I want you to all have a reality check! We are ALL looking 10 years younger nowadays because we lead healthier lifestyles and we are able to dress in a younger way without looking ridiculous. But we do start to show signs of ageing! Men start to sprout nasal hair, bushy eyebrows and ear hairs that their younger counter parts don’t have! They feel younger within but still develop older habits, such as taste in music and not enjoying loud music in coffee shops etc.
Women on the other hand, develop lines above their lips, deeper lines around their eyes, grey re-growth, their necks age, and the lines from their nose to their mouth deepen. Many women come to me and tell me that they have had a relationship with younger men and they can’t bear to be with an older man. Did their relationship last? NO!
Men also come to me saying that they are simply not attracted to women in their age bracket. Well my clients soon give them a reality check as well! On the odd occasion, I have sent out men with girls 15 or so years younger and the girls come back saying, Fiona, I had a really enjoyable evening with ??? and he is a sweet man but I felt as if I were out with my father!

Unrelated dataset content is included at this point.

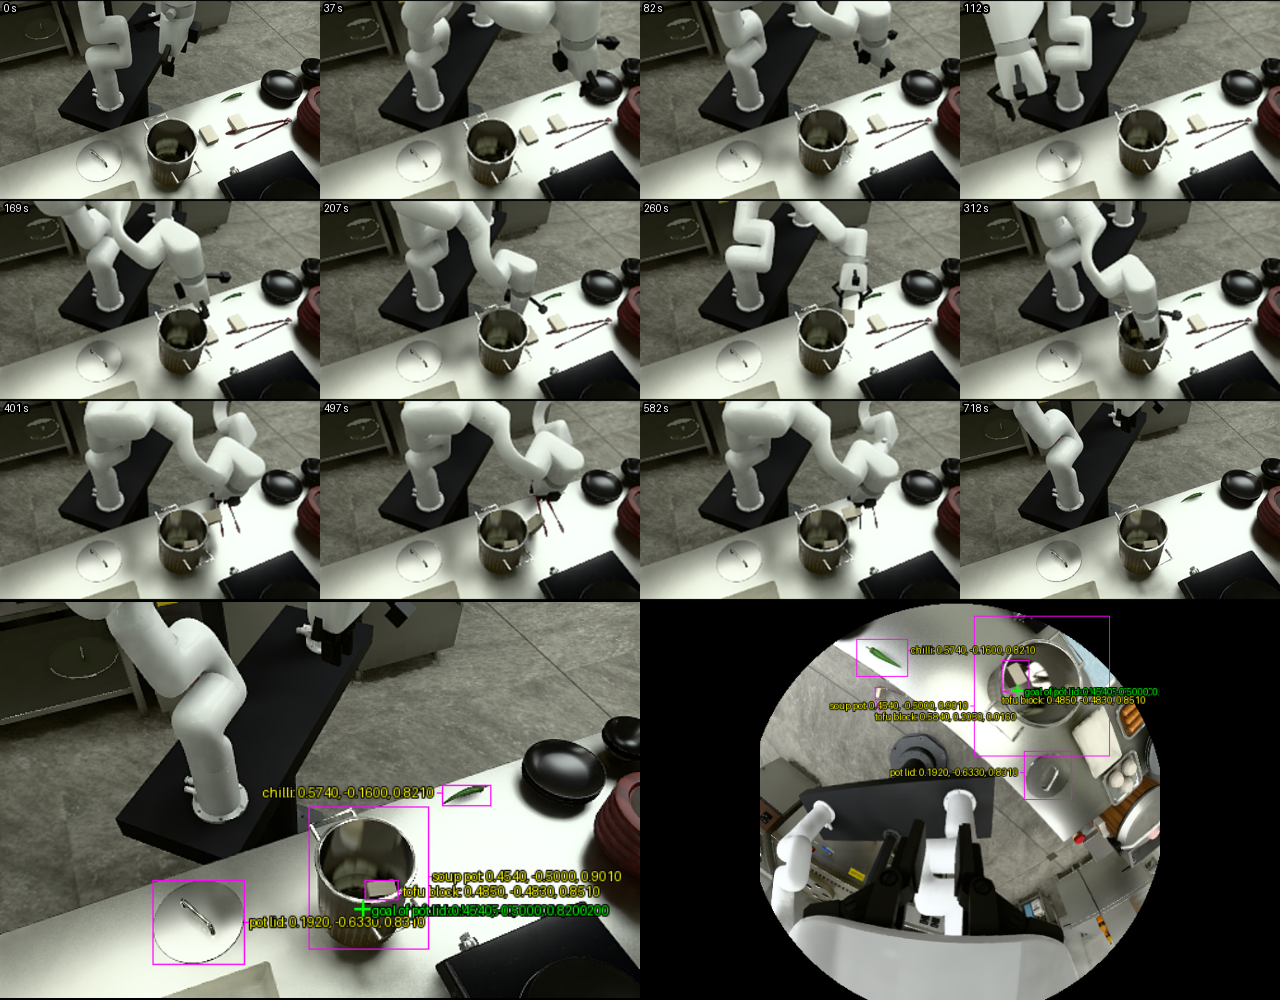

SO PLEASE HAVE MERCY ON ME!
ALL my clients above the age of 40 are AGE PHOBIC! So I strongly suggest that you CANNOT be the only person on this planet who looks good for their age! I would rather team you up with someone who IS great looking for their age and the two of you will have so much more in common! i.e. taste in music, shared memories, habits etc.
When a man wants to date someone 20 years younger than themselves, please note that you are NOT dating an orphan! She will have girlfriends who have husbands or boyfriends 20 years younger than yourself and they will consider you a father figure’. They listen to different music have different taste and abilities in the sporting arena and dress differently.
I do NOT have couch potatoes, or doddery old folk on my books, so please don’t think that even if a male client is 68 that he hasn’t just climbed Mt. Kilimanjaro or that if you meet a 70yr old through me, that he doesn’t still enjoy walking up Table Mountain and kayaking.